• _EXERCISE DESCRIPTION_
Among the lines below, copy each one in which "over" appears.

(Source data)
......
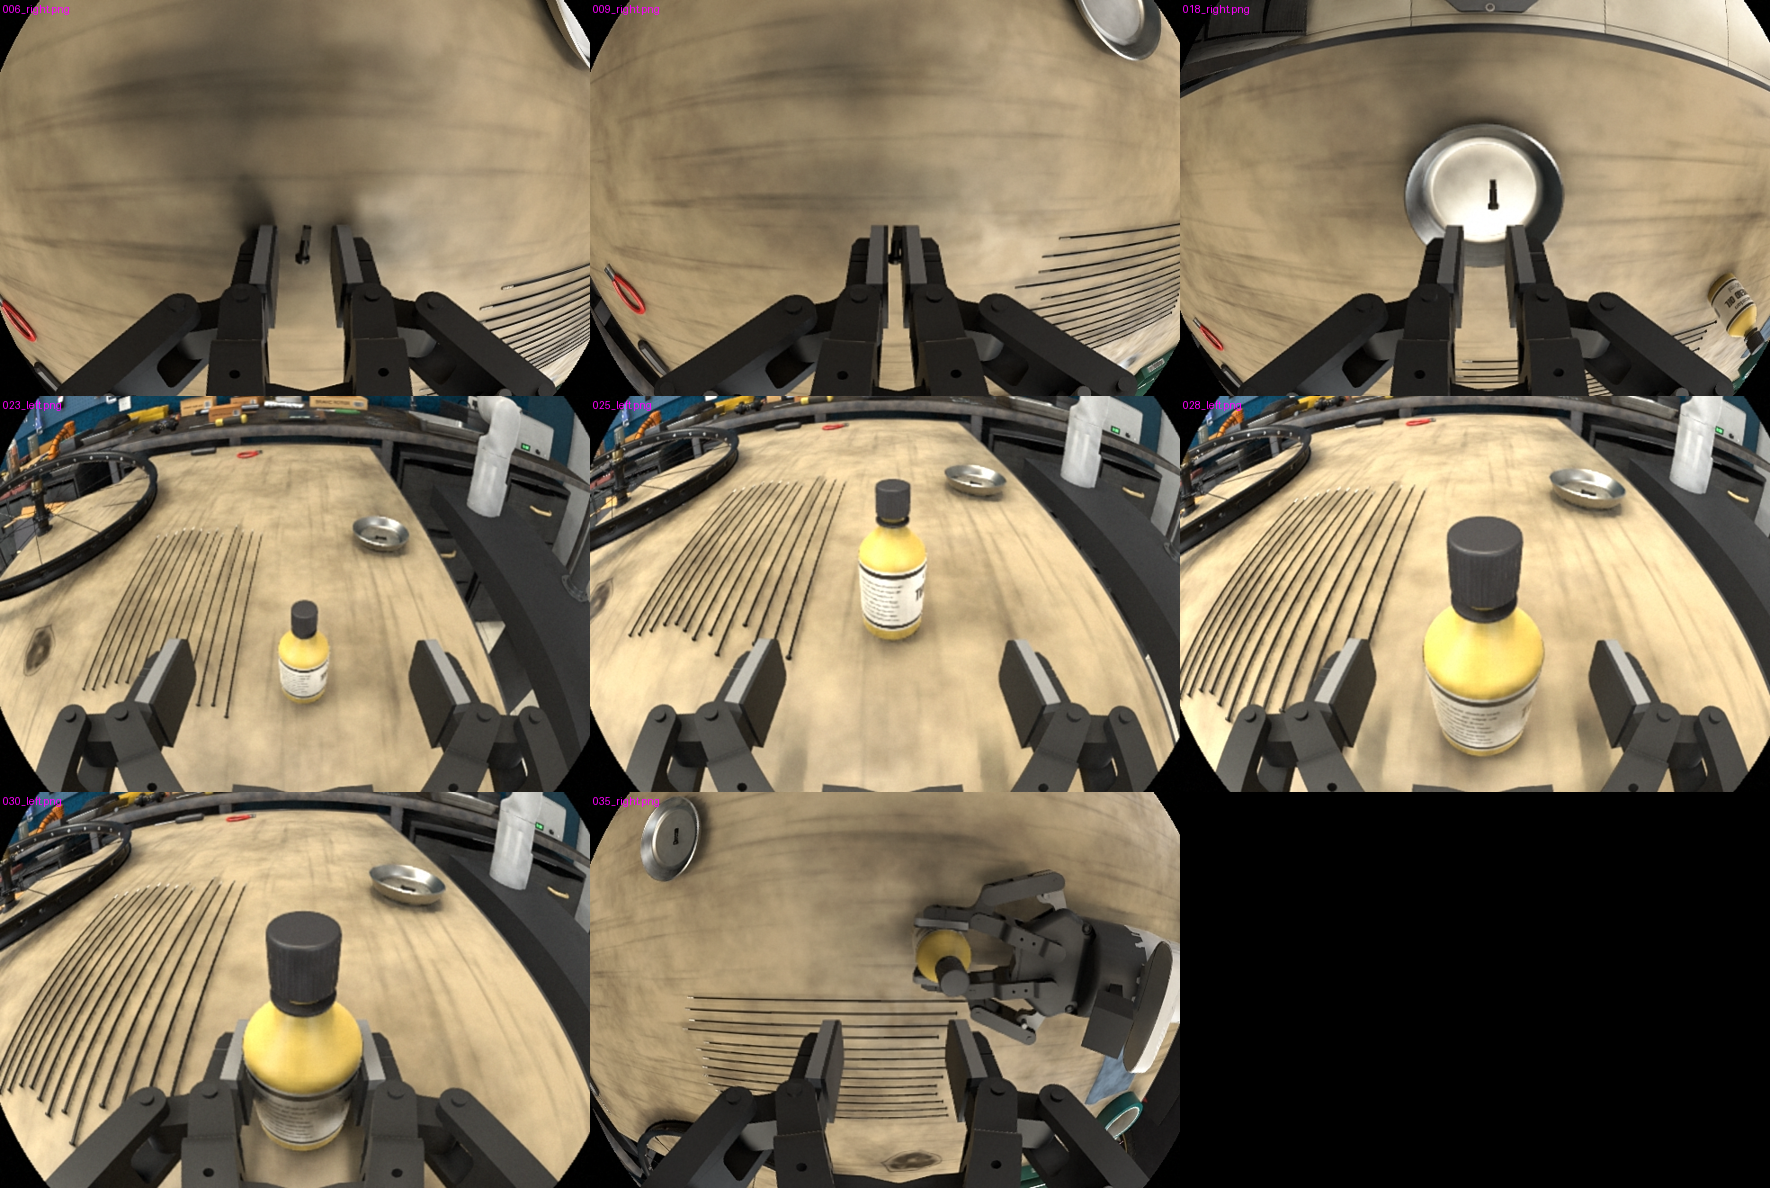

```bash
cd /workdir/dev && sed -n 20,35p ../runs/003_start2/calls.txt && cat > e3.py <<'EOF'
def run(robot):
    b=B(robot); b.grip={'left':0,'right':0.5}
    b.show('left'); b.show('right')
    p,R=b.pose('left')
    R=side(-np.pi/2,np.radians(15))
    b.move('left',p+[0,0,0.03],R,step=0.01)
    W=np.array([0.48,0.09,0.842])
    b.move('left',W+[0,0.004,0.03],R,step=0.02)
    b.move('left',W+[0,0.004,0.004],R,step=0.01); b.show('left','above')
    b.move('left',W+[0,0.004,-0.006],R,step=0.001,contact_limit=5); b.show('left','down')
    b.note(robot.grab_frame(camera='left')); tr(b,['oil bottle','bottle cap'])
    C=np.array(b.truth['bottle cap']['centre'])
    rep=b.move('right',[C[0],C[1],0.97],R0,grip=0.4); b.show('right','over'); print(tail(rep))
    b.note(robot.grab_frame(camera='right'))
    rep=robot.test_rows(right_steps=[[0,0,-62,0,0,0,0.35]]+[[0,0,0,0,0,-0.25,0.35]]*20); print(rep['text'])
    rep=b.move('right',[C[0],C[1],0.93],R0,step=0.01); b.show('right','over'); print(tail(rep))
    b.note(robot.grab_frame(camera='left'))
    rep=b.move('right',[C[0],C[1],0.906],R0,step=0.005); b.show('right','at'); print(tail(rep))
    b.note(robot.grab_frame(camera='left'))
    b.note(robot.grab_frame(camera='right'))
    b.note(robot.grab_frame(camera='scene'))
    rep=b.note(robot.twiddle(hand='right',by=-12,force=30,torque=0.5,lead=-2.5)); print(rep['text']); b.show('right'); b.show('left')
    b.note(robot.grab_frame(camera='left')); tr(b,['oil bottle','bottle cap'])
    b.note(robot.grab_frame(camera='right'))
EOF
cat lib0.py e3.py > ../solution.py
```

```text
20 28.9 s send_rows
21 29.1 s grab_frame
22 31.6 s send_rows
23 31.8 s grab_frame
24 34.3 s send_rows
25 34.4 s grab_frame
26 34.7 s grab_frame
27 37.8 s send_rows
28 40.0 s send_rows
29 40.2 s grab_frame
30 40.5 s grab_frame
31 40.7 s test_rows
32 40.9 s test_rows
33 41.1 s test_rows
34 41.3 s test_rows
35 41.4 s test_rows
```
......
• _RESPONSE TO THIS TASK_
    rep=b.move('right',[C[0],C[1],0.97],R0,grip=0.4); b.show('right','over'); print(tail(rep))
    rep=b.move('right',[C[0],C[1],0.93],R0,step=0.01); b.show('right','over'); print(tail(rep))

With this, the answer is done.